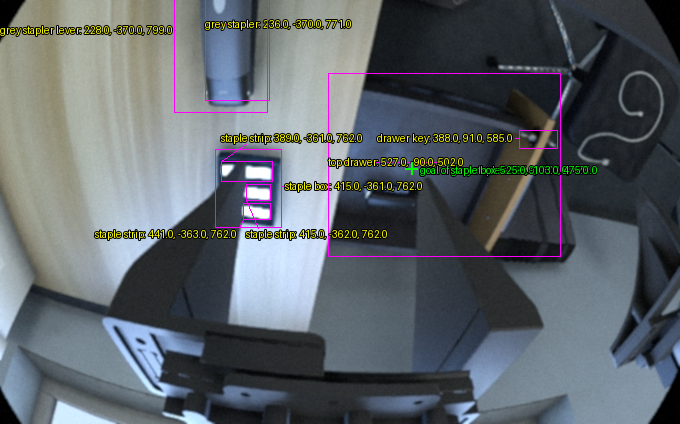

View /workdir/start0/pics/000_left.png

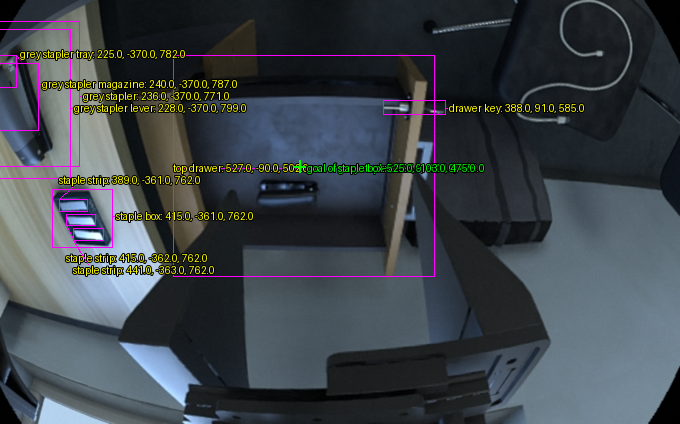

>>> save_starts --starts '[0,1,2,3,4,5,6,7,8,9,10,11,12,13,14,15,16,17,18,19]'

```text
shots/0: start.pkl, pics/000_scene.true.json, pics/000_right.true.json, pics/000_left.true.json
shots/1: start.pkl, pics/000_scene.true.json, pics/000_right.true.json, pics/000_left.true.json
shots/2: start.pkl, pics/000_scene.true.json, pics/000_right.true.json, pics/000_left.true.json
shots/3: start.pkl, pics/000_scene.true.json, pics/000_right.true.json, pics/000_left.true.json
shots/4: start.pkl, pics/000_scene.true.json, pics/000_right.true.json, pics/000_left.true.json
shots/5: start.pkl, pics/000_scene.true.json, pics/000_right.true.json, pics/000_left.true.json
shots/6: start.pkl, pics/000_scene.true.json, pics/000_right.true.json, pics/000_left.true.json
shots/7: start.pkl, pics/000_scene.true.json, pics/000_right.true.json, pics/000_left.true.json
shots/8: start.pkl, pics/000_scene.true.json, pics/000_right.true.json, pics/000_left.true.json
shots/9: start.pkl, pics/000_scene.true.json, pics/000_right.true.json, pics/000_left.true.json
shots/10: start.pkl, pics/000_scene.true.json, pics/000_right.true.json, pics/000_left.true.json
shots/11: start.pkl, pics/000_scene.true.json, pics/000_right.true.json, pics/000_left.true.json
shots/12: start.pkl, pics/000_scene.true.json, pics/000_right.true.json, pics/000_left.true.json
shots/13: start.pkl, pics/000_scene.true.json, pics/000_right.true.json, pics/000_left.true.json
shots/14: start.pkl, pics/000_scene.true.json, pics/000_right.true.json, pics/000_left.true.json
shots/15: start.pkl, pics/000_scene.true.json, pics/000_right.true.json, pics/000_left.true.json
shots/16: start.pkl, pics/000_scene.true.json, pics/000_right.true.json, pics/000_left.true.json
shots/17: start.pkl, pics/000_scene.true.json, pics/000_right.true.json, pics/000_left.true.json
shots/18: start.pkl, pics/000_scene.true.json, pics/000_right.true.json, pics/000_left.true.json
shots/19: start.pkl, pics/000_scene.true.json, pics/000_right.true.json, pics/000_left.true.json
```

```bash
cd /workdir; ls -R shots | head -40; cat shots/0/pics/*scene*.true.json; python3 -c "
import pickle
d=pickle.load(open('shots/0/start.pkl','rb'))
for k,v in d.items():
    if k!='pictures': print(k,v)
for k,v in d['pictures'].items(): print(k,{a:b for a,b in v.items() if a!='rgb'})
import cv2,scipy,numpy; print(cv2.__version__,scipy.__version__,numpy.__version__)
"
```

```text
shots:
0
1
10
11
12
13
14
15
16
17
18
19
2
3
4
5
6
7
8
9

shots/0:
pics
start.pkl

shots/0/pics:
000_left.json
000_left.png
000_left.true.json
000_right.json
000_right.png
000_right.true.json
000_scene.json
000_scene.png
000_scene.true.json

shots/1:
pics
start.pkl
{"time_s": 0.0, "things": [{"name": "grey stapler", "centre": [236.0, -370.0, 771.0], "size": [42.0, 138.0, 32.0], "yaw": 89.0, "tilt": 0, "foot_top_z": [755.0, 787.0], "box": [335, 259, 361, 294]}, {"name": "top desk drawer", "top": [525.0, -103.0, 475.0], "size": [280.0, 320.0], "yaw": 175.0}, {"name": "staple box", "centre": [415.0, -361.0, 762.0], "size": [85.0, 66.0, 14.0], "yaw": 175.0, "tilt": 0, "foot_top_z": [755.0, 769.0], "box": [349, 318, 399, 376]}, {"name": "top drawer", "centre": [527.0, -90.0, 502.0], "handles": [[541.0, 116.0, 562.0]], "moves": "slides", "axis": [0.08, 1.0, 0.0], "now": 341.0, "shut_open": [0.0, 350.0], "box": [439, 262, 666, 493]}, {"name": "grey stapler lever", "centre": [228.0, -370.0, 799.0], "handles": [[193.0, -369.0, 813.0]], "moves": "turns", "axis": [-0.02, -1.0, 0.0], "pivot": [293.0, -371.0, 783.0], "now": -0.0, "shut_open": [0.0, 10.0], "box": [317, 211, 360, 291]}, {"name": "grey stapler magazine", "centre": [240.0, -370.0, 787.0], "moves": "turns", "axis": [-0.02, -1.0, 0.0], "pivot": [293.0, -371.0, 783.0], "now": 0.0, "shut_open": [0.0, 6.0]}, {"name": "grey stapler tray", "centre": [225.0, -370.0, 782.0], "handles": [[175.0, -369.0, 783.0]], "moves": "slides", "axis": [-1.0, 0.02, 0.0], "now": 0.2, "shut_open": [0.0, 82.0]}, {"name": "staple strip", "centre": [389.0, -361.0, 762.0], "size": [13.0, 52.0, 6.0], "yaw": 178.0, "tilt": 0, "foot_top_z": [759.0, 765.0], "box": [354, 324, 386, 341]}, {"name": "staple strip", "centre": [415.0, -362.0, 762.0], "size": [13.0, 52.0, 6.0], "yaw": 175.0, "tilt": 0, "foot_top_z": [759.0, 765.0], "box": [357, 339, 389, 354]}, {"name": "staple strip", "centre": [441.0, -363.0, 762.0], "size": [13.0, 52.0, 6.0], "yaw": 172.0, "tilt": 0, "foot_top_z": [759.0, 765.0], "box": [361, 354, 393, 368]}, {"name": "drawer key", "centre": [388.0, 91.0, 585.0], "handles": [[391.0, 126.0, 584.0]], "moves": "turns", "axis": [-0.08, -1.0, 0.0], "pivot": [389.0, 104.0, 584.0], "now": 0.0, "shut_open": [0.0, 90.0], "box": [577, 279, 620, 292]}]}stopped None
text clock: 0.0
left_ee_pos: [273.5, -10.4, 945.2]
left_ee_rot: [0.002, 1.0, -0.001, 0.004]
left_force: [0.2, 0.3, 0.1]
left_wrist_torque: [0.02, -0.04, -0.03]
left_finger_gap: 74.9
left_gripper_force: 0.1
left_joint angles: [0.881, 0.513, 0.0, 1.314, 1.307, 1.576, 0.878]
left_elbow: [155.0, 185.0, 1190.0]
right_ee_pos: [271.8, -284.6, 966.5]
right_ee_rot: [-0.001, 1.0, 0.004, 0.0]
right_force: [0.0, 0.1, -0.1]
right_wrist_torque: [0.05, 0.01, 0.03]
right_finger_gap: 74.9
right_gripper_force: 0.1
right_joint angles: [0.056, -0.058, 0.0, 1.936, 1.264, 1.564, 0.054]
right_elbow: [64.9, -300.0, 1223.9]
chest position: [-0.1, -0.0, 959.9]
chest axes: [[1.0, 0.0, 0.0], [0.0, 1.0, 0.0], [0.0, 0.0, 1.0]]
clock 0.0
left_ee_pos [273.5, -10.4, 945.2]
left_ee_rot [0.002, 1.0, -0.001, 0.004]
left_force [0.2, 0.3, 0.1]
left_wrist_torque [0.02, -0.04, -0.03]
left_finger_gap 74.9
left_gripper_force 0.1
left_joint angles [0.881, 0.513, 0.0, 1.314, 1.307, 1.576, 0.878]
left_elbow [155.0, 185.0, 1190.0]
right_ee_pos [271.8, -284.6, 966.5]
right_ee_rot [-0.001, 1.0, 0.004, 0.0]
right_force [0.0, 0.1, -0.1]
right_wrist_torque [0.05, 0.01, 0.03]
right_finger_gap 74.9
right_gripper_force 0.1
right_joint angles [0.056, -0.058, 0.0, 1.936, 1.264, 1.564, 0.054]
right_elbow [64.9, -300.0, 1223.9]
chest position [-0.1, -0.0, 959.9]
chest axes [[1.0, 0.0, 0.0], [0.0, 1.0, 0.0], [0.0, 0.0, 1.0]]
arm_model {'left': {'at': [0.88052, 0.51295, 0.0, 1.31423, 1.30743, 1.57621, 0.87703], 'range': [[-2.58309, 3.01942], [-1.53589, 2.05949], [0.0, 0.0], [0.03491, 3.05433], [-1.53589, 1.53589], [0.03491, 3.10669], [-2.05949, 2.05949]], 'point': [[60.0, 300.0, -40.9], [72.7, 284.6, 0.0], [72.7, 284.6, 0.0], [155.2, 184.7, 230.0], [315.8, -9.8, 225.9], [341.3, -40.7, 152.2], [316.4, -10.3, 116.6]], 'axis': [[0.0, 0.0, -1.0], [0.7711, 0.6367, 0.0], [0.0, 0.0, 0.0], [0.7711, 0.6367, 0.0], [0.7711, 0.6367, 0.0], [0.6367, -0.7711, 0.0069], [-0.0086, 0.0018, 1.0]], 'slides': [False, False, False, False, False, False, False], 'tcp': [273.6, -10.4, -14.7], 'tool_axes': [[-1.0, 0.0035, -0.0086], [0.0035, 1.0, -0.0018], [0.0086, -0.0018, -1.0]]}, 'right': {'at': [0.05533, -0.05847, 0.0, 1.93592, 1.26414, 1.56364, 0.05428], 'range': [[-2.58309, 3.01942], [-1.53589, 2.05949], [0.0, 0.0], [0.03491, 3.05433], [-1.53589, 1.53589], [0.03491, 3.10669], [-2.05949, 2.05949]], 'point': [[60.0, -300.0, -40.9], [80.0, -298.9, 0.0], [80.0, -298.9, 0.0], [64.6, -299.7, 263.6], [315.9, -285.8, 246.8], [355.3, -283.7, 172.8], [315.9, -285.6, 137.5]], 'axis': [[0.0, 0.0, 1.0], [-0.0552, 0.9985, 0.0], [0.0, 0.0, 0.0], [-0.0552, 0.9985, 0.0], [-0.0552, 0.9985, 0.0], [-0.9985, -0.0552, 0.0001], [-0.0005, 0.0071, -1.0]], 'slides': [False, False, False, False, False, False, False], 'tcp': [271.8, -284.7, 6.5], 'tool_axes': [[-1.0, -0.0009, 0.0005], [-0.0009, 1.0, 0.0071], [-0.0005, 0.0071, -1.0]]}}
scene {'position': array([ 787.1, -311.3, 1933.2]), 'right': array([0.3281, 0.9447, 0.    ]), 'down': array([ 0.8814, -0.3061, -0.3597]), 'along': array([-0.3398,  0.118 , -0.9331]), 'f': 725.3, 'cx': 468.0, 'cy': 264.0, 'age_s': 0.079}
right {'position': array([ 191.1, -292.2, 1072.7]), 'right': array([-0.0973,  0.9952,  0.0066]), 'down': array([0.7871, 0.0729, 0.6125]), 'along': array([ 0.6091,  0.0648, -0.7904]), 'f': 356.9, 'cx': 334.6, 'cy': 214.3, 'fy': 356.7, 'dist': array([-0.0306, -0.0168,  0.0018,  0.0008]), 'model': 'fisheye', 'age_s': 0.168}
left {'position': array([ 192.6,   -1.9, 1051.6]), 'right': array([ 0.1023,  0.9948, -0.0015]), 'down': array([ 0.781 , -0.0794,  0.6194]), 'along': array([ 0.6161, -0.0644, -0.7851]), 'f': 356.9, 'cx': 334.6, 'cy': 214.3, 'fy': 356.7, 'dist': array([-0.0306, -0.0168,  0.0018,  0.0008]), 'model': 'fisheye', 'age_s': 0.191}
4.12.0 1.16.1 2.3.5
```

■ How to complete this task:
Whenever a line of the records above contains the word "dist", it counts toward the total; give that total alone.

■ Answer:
2